С хохотом она отошла к костру, с хохотом села возле и с хохотом же засунула в него руки. Мужики, не разобрав, в чем дело, тоже засмеялись. Хохотнул и Тырышка, ткнув глазом в Верикайте, — тот даже не улыбнулся. Общий смех сразу скис, распался.
— Ну, принесла недавно, — ноздри Тырышки раздувались прямо над ухом Верикайте, — мальчик родился. Счастливая, что ему наша судьба достанется. Вот и бредит. Не слушай ее. Нет такой силищи, чтобы вольного человека сосчитать. Так ты, получается, не большевик?
— Не большевик.
— А кто же?
— Не все ли равно? Странное дело. Я боялся, что меня свои же разоблачат, скажут, что я в них не верю! Но от вас... от вас совсем не страшно, хотя вы грозите мне адскими муками. Вы не силища... Вас глупо бояться. Все, что вы можете, и я могу.
— Ну, товарищ Верикайте, чегой это ты взял, что мы не силища?
— А кто вы? — хмыкнул Евгений Витальевич. — Обыкновенный сброд. Тебе, атаман, и повязка нужна, чтобы не таким, как все бандиты, казаться. Глаз под ней наверняка здоров. Знаю, навидался.
— Ну, про глаз ты прав, — вздохнул Тырышка, поправляя повязку. — Только чего-чего, а мы не скучная шайка. Хочешь, разницу поясню?
— Допустим.
Темная ладонь обвела полянку. Обвела мужиков, вылизывающих кудрявые ляжки, костры, где догорали взятые в Паревке пожитки, баб нагулявшихся, сон обвела, комаров и обвела то ощущение, когда вдруг понимаешь, что дышишь носом, отчего становится немножко неуютно.
— Мы не обыкновенные. Мы народ.
— Народ? — удивился Верикайте. — Народ или в сапогах, или в лаптях. А вы босые. Вы сброд.

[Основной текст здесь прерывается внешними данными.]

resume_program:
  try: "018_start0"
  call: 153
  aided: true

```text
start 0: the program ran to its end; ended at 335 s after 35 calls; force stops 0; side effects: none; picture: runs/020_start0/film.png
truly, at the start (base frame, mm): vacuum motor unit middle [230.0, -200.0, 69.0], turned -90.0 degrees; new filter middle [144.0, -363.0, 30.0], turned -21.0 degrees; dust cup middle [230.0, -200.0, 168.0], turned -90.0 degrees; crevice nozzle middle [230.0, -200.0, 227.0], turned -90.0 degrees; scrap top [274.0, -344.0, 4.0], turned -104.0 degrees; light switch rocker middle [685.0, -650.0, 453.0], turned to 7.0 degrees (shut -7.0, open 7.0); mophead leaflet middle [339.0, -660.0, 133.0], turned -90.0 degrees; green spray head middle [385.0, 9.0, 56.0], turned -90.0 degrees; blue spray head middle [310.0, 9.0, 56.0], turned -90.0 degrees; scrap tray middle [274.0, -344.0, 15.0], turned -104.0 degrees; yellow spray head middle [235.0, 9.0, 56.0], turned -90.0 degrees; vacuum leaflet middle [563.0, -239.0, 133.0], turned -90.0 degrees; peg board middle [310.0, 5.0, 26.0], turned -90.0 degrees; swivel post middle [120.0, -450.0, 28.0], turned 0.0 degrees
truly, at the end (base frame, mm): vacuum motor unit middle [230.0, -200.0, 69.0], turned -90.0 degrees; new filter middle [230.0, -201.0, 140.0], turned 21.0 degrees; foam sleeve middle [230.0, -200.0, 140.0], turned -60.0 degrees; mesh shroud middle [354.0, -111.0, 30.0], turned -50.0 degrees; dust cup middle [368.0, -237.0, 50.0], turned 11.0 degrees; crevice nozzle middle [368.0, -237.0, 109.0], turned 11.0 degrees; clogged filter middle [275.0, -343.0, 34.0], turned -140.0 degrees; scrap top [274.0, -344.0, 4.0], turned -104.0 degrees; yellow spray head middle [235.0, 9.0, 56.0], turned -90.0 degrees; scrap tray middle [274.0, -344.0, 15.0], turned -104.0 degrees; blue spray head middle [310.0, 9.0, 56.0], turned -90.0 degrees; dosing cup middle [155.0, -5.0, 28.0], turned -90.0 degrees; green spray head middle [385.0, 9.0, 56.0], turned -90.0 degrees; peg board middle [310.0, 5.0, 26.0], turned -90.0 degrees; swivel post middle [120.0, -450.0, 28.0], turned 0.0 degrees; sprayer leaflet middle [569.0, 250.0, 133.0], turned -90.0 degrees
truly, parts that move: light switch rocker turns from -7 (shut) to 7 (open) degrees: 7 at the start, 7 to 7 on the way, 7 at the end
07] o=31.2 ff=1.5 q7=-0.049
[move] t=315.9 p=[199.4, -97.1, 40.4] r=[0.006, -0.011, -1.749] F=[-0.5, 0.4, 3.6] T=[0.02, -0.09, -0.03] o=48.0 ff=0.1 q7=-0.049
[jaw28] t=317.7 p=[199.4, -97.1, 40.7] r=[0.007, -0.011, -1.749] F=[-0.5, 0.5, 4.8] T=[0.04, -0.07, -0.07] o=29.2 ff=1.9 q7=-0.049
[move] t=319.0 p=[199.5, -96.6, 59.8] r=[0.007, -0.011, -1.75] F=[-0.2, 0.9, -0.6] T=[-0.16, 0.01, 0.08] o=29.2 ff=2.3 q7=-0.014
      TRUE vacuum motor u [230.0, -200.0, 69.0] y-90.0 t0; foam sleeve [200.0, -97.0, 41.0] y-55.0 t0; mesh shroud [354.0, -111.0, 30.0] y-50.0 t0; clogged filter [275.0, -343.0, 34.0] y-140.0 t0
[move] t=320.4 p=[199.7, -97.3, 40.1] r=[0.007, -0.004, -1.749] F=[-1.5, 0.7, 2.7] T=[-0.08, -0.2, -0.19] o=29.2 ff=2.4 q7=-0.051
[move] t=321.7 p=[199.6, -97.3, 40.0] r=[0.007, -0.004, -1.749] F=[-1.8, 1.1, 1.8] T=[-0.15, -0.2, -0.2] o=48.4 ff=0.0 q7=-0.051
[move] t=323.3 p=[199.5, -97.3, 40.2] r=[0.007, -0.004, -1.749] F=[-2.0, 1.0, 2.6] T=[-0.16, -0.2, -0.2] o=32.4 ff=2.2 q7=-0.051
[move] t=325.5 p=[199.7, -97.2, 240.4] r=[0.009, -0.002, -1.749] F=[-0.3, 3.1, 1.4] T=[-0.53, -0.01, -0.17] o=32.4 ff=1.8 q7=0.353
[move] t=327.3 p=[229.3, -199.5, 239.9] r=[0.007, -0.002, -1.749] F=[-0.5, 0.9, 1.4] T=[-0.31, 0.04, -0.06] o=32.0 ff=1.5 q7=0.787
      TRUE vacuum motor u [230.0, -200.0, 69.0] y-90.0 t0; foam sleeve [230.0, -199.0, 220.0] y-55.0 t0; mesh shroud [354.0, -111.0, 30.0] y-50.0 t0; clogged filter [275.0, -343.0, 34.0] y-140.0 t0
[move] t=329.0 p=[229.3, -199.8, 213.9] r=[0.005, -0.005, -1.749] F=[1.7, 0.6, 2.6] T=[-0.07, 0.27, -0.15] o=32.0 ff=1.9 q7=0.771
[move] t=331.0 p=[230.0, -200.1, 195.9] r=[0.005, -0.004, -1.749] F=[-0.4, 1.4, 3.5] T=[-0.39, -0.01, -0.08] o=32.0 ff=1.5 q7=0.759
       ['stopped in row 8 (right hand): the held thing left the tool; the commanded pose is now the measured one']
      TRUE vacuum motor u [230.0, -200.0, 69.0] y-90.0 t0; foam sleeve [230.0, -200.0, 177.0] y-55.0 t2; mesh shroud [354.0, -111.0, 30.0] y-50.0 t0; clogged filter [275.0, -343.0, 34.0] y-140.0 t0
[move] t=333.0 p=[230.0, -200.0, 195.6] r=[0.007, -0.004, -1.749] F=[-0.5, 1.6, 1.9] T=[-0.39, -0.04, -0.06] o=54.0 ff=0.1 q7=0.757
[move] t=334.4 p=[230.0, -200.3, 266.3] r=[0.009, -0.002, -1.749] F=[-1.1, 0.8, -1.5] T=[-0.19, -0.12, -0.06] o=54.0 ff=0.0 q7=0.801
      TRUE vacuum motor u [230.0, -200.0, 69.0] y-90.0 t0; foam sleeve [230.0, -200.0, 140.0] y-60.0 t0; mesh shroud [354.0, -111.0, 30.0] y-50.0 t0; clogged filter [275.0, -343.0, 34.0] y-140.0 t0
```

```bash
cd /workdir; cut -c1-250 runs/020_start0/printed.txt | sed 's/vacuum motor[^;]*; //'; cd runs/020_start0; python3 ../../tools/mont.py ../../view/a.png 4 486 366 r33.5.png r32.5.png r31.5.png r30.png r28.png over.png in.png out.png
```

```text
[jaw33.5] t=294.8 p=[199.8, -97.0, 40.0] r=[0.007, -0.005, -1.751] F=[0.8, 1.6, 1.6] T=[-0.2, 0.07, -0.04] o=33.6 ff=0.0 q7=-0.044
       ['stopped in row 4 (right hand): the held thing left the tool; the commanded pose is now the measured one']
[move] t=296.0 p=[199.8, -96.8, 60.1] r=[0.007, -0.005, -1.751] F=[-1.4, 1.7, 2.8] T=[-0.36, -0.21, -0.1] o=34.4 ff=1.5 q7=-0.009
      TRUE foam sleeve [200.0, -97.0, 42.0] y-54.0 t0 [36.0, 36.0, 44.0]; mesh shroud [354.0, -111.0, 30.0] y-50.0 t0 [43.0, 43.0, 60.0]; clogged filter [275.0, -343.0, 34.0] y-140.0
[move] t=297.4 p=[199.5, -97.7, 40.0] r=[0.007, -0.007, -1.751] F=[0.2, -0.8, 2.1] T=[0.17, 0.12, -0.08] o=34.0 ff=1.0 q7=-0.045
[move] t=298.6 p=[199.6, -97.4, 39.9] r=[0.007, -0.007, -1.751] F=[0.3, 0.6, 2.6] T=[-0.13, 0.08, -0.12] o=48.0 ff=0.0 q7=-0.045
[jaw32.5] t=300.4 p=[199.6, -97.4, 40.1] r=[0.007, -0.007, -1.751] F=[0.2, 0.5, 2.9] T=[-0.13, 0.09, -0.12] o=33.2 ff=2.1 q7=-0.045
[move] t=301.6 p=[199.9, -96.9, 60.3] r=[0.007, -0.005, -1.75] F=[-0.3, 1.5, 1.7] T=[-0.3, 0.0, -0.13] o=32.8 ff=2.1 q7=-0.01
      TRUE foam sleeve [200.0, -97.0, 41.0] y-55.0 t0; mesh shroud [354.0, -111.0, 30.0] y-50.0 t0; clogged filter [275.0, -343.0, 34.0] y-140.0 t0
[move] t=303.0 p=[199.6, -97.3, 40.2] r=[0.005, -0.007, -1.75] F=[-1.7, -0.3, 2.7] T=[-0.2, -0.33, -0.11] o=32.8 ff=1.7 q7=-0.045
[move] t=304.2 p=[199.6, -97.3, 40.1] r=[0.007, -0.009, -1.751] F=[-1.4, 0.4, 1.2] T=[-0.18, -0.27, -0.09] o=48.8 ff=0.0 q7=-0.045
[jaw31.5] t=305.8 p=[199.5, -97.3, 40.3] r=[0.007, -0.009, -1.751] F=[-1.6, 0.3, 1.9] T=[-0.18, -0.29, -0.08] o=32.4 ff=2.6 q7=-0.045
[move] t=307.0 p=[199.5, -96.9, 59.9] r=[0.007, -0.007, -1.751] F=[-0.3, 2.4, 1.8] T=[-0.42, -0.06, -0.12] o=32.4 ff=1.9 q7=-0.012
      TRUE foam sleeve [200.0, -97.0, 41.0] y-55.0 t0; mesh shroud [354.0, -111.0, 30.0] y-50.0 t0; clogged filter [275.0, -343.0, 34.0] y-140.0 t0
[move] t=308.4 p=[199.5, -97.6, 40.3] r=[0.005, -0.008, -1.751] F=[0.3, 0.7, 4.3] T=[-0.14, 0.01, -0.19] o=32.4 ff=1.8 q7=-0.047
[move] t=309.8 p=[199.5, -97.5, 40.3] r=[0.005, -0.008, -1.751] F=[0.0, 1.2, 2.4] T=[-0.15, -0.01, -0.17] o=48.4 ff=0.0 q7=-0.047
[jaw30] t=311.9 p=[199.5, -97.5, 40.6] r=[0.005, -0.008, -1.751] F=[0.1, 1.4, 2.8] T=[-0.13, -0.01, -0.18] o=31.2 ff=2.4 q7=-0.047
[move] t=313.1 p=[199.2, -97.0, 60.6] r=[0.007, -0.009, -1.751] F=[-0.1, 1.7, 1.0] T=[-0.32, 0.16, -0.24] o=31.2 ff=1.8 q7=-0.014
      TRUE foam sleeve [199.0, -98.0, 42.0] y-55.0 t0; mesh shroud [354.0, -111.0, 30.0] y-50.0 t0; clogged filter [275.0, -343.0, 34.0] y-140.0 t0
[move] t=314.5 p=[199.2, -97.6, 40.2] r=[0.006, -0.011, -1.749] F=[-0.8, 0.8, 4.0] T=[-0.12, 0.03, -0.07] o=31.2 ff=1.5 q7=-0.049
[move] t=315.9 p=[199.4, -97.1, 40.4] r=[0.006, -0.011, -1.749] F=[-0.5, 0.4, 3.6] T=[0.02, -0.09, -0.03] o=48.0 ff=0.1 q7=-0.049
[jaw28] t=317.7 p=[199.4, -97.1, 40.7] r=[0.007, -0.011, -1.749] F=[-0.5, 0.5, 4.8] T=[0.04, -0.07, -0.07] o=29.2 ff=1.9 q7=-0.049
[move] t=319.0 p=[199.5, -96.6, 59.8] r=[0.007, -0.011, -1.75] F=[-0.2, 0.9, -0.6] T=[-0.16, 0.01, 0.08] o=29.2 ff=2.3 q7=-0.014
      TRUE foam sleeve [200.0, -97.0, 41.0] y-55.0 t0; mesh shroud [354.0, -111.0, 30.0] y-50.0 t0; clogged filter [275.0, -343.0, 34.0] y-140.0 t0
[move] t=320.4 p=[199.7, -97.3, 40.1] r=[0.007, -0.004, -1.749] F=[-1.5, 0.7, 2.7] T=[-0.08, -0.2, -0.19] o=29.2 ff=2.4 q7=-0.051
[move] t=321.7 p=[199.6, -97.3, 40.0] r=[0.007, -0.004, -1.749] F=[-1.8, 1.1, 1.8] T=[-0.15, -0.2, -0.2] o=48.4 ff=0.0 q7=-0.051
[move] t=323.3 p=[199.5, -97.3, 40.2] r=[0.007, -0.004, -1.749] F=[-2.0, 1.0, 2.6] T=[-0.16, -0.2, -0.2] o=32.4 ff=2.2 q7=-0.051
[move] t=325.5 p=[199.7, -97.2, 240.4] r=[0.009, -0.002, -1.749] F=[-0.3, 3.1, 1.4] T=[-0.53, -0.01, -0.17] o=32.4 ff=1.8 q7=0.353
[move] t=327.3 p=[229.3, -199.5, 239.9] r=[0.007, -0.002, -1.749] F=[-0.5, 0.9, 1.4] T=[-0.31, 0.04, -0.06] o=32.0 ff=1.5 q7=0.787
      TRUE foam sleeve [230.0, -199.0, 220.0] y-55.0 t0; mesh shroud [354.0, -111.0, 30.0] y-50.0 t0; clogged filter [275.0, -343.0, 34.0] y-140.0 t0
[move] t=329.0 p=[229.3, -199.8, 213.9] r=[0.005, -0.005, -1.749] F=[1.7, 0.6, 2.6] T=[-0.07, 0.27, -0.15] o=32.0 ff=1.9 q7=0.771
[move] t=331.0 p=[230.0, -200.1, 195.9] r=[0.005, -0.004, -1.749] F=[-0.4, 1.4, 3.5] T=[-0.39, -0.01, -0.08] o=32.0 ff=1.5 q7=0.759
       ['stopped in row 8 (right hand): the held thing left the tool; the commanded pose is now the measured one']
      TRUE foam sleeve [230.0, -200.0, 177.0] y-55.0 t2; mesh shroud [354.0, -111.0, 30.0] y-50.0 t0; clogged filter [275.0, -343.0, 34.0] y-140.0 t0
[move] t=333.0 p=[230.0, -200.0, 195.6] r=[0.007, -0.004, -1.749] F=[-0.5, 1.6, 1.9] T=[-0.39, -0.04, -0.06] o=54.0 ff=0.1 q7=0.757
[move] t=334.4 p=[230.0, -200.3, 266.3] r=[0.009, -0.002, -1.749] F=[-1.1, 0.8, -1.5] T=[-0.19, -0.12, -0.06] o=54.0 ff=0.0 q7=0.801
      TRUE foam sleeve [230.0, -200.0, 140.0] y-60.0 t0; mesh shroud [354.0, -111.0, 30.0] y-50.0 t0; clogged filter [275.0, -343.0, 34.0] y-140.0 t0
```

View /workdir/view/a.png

— Ну вот на вас сапоги! Думаете, вы народ? Или эти, белогвардейцы — кость белая, кровушка голубая — народ? Не смешите меня! Зелененькие и то не угадали, напридумывали басен про волю и хлеб. Приняли вы за соловья кукушку. Вот он — народ. Я народ. Самый настоящий. Не плохой и не хороший, а сампосебешный. Хотим — едим, хотим — милуем. Как смута подступает, мы тут как тут. Скачем, пляшем вокруг сосен. Как только Русь пучить начинает, мы тут же отовсюду вылезаем. Хорошо нам! Есть у нас темномордые и светловзорные. Темномордые через грязь ползают, в ошметках копаются, злость делают. Светловзоры зарницы взыскуют. И все равно мы бредем, побросав все, что имели. Народ тогда народом становится, когда ничем не тяготится. Чтобы можно было в реку плюхнуться и поплыть как говно. Кто на это сподобился кроме нас? Хохол — хату копит. Черкес — коней. Жид — шинок. Только мы свободны, потому что ничего за душой не имеем. А они мертвоеды! Сдохнут в своем богатстве! Мы им поможем. Топоры, огонь, смерть, бороды — вот русская конституция!
— Вы понимаете, мне это совершенно неинтересно, — возразил Верикайте.
— Ну как это неинтересно? Для кого я тогда распинаюсь?
Философский разговор неожиданно прервал Кикин:
— Про солнышко, говорите? Про солнышко спеть? Есть у меня про солнышко!